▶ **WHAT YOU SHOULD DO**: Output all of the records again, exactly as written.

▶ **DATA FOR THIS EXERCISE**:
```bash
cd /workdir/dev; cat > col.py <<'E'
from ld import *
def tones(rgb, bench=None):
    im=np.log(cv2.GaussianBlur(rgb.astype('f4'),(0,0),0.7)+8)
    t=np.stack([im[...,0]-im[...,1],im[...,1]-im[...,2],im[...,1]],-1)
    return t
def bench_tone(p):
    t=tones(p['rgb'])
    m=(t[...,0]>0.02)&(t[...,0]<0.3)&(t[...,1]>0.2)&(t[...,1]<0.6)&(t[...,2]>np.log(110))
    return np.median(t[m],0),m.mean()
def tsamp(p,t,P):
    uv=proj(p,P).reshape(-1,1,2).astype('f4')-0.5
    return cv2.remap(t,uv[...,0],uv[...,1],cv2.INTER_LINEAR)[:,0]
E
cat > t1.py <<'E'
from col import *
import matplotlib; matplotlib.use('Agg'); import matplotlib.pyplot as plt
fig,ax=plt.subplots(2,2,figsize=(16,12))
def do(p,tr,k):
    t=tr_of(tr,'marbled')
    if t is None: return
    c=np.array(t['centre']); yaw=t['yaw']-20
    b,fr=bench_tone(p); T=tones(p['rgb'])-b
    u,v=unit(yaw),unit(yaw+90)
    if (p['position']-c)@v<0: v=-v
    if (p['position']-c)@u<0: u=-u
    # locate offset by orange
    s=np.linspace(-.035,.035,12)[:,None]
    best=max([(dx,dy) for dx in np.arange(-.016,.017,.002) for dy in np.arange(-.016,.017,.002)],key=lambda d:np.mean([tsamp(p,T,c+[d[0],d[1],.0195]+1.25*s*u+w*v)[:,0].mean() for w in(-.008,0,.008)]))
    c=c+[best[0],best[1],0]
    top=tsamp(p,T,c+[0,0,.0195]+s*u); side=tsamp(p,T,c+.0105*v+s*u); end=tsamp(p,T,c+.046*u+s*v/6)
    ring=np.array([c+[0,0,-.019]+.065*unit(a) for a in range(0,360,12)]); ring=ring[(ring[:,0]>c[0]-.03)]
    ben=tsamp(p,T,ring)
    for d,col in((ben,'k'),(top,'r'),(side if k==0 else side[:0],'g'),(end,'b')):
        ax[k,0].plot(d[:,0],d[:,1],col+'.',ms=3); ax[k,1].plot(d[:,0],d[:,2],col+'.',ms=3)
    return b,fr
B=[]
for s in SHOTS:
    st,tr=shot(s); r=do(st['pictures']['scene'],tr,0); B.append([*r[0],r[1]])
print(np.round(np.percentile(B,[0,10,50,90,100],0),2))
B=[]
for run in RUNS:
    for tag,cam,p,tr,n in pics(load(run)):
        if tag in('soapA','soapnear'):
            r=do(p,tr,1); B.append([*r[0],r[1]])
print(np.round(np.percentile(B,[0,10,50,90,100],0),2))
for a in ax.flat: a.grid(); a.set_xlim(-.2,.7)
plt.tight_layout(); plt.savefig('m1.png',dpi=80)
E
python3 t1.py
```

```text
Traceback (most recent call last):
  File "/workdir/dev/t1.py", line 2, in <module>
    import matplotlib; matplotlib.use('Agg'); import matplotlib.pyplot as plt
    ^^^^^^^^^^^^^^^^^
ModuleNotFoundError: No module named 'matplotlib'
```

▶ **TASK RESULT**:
```bash
cd /workdir/dev; cat > col.py <<'E'
from ld import *
def tones(rgb, bench=None):
    im=np.log(cv2.GaussianBlur(rgb.astype('f4'),(0,0),0.7)+8)
    t=np.stack([im[...,0]-im[...,1],im[...,1]-im[...,2],im[...,1]],-1)
    return t
def bench_tone(p):
    t=tones(p['rgb'])
    m=(t[...,0]>0.02)&(t[...,0]<0.3)&(t[...,1]>0.2)&(t[...,1]<0.6)&(t[...,2]>np.log(110))
    return np.median(t[m],0),m.mean()
def tsamp(p,t,P):
    uv=proj(p,P).reshape(-1,1,2).astype('f4')-0.5
    return cv2.remap(t,uv[...,0],uv[...,1],cv2.INTER_LINEAR)[:,0]
E
cat > t1.py <<'E'
from col import *
import matplotlib; matplotlib.use('Agg'); import matplotlib.pyplot as plt
fig,ax=plt.subplots(2,2,figsize=(16,12))
def do(p,tr,k):
    t=tr_of(tr,'marbled')
    if t is None: return
    c=np.array(t['centre']); yaw=t['yaw']-20
    b,fr=bench_tone(p); T=tones(p['rgb'])-b
    u,v=unit(yaw),unit(yaw+90)
    if (p['position']-c)@v<0: v=-v
    if (p['position']-c)@u<0: u=-u
    # locate offset by orange
    s=np.linspace(-.035,.035,12)[:,None]
    best=max([(dx,dy) for dx in np.arange(-.016,.017,.002) for dy in np.arange(-.016,.017,.002)],key=lambda d:np.mean([tsamp(p,T,c+[d[0],d[1],.0195]+1.25*s*u+w*v)[:,0].mean() for w in(-.008,0,.008)]))
    c=c+[best[0],best[1],0]
    top=tsamp(p,T,c+[0,0,.0195]+s*u); side=tsamp(p,T,c+.0105*v+s*u); end=tsamp(p,T,c+.046*u+s*v/6)
    ring=np.array([c+[0,0,-.019]+.065*unit(a) for a in range(0,360,12)]); ring=ring[(ring[:,0]>c[0]-.03)]
    ben=tsamp(p,T,ring)
    for d,col in((ben,'k'),(top,'r'),(side if k==0 else side[:0],'g'),(end,'b')):
        ax[k,0].plot(d[:,0],d[:,1],col+'.',ms=3); ax[k,1].plot(d[:,0],d[:,2],col+'.',ms=3)
    return b,fr
B=[]
for s in SHOTS:
    st,tr=shot(s); r=do(st['pictures']['scene'],tr,0); B.append([*r[0],r[1]])
print(np.round(np.percentile(B,[0,10,50,90,100],0),2))
B=[]
for run in RUNS:
    for tag,cam,p,tr,n in pics(load(run)):
        if tag in('soapA','soapnear'):
            r=do(p,tr,1); B.append([*r[0],r[1]])
print(np.round(np.percentile(B,[0,10,50,90,100],0),2))
for a in ax.flat: a.grid(); a.set_xlim(-.2,.7)
plt.tight_layout(); plt.savefig('m1.png',dpi=80)
E
python3 t1.py
```

```text
Traceback (most recent call last):
  File "/workdir/dev/t1.py", line 2, in <module>
    import matplotlib; matplotlib.use('Agg'); import matplotlib.pyplot as plt
    ^^^^^^^^^^^^^^^^^
ModuleNotFoundError: No module named 'matplotlib'
```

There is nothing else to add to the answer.